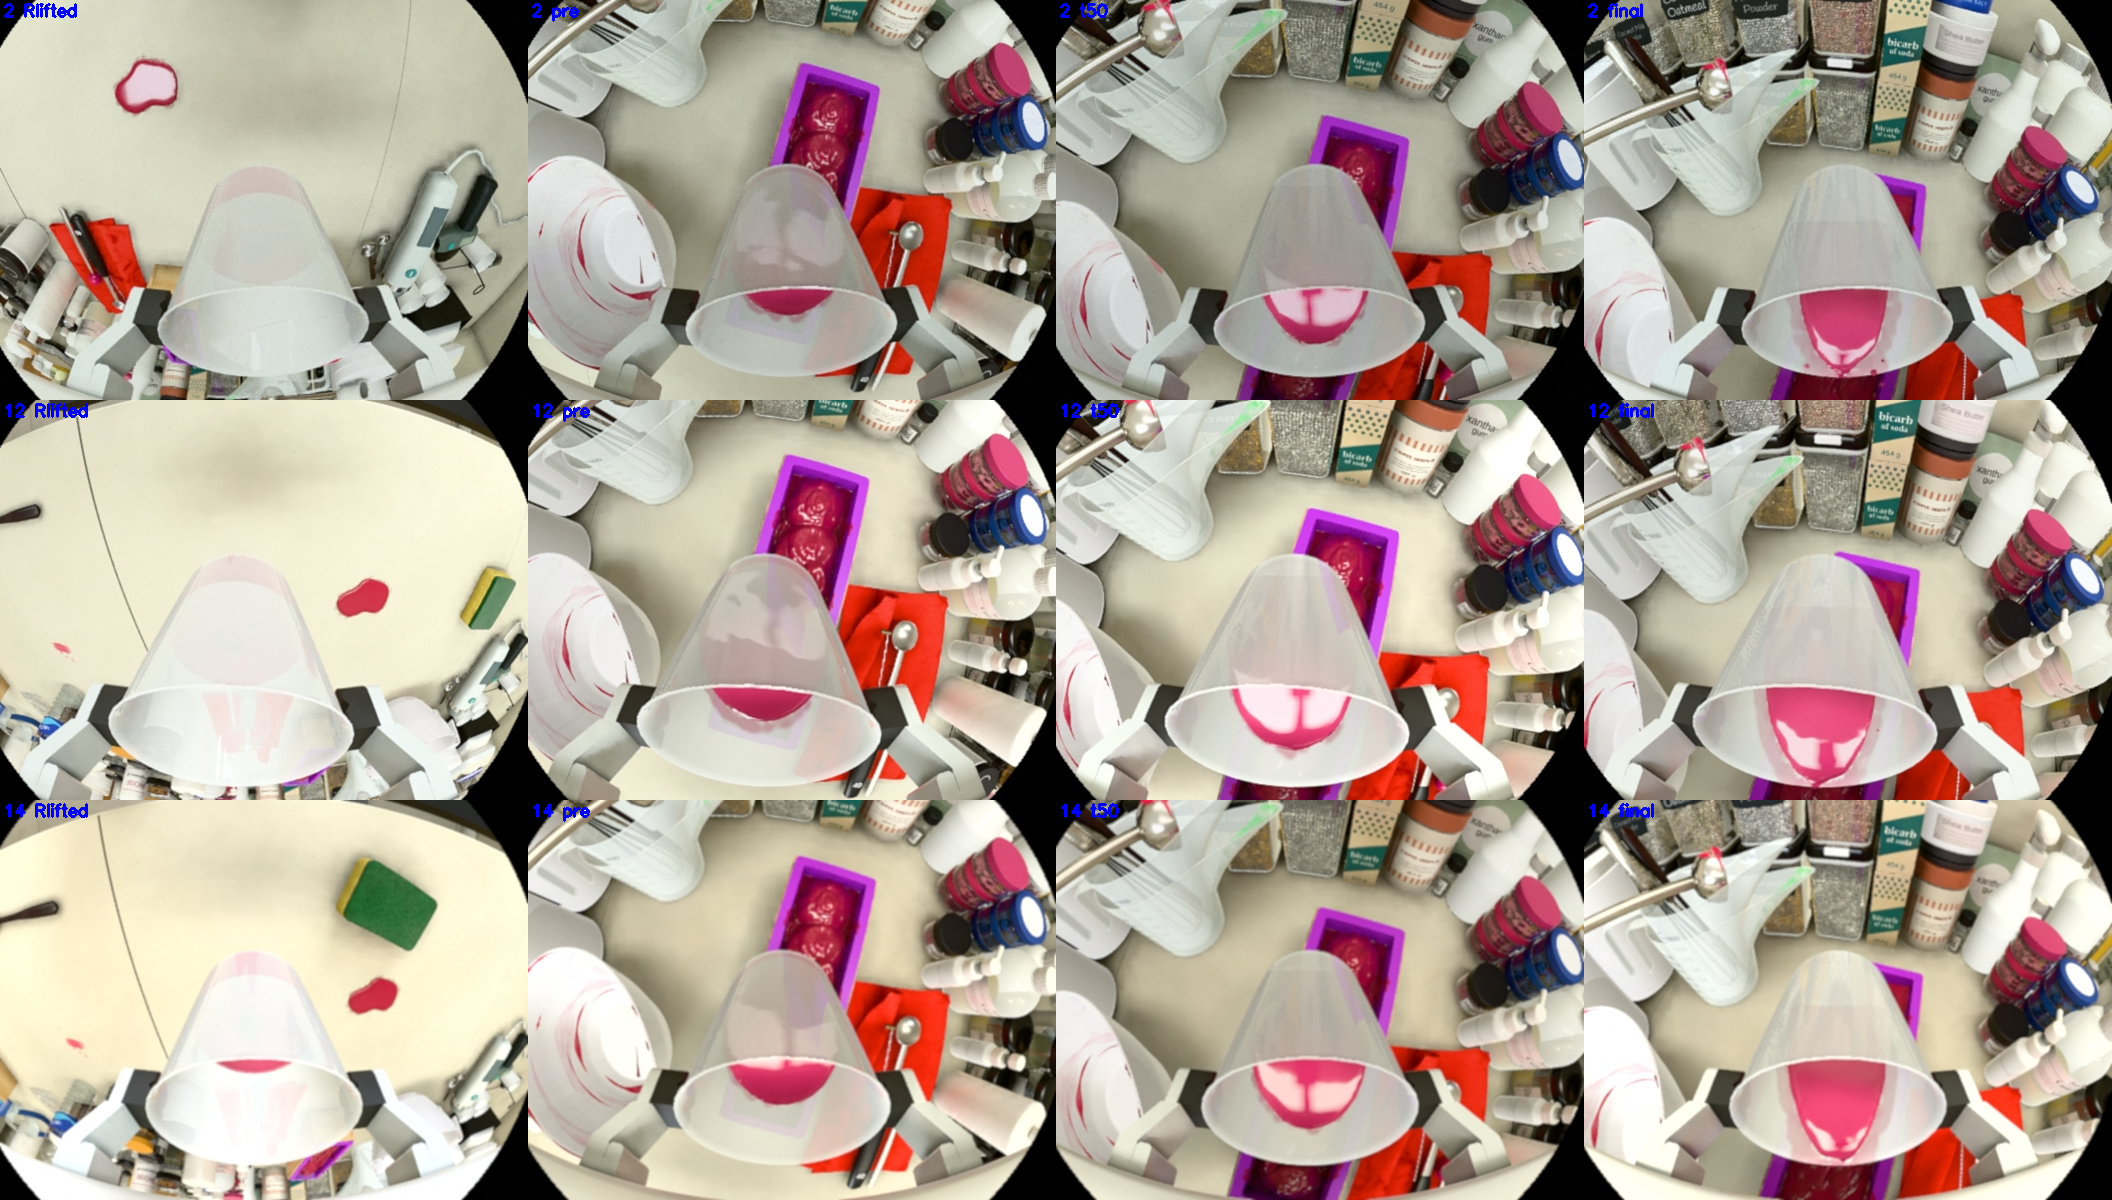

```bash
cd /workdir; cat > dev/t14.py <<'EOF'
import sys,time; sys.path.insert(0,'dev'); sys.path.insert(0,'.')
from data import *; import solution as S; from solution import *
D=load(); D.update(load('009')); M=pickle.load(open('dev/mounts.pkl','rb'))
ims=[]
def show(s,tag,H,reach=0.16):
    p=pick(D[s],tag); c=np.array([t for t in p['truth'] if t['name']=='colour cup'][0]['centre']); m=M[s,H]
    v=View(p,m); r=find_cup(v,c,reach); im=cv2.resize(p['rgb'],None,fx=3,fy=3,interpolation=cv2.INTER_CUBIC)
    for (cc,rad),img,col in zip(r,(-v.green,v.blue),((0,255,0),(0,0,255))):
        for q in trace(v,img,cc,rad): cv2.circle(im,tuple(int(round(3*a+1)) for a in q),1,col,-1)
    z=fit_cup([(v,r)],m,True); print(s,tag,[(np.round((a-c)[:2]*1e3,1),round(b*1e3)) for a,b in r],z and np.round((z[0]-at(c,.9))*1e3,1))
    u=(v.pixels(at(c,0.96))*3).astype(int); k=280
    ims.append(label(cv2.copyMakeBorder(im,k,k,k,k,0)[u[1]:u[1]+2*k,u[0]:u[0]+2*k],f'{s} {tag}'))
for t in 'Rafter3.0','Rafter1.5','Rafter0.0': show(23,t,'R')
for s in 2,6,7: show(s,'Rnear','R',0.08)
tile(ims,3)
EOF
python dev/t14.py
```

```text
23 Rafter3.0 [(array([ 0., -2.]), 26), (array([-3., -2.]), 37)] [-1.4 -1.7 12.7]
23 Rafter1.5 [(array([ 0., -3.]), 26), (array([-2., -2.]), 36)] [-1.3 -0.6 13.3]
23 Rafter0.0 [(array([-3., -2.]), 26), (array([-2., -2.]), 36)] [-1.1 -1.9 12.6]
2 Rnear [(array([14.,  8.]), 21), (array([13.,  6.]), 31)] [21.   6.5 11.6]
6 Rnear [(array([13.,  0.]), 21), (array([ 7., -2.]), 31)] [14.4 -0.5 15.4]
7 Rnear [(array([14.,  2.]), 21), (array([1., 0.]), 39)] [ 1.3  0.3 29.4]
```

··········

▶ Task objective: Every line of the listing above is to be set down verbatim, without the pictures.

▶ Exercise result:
```bash
cd /workdir; cat > dev/t14.py <<'EOF'
import sys,time; sys.path.insert(0,'dev'); sys.path.insert(0,'.')
from data import *; import solution as S; from solution import *
D=load(); D.update(load('009')); M=pickle.load(open('dev/mounts.pkl','rb'))
ims=[]
def show(s,tag,H,reach=0.16):
    p=pick(D[s],tag); c=np.array([t for t in p['truth'] if t['name']=='colour cup'][0]['centre']); m=M[s,H]
    v=View(p,m); r=find_cup(v,c,reach); im=cv2.resize(p['rgb'],None,fx=3,fy=3,interpolation=cv2.INTER_CUBIC)
    for (cc,rad),img,col in zip(r,(-v.green,v.blue),((0,255,0),(0,0,255))):
        for q in trace(v,img,cc,rad): cv2.circle(im,tuple(int(round(3*a+1)) for a in q),1,col,-1)
    z=fit_cup([(v,r)],m,True); print(s,tag,[(np.round((a-c)[:2]*1e3,1),round(b*1e3)) for a,b in r],z and np.round((z[0]-at(c,.9))*1e3,1))
    u=(v.pixels(at(c,0.96))*3).astype(int); k=280
    ims.append(label(cv2.copyMakeBorder(im,k,k,k,k,0)[u[1]:u[1]+2*k,u[0]:u[0]+2*k],f'{s} {tag}'))
for t in 'Rafter3.0','Rafter1.5','Rafter0.0': show(23,t,'R')
for s in 2,6,7: show(s,'Rnear','R',0.08)
tile(ims,3)
EOF
python dev/t14.py
```

```text
23 Rafter3.0 [(array([ 0., -2.]), 26), (array([-3., -2.]), 37)] [-1.4 -1.7 12.7]
23 Rafter1.5 [(array([ 0., -3.]), 26), (array([-2., -2.]), 36)] [-1.3 -0.6 13.3]
23 Rafter0.0 [(array([-3., -2.]), 26), (array([-2., -2.]), 36)] [-1.1 -1.9 12.6]
2 Rnear [(array([14.,  8.]), 21), (array([13.,  6.]), 31)] [21.   6.5 11.6]
6 Rnear [(array([13.,  0.]), 21), (array([ 7., -2.]), 31)] [14.4 -0.5 15.4]
7 Rnear [(array([14.,  2.]), 21), (array([1., 0.]), 39)] [ 1.3  0.3 29.4]
```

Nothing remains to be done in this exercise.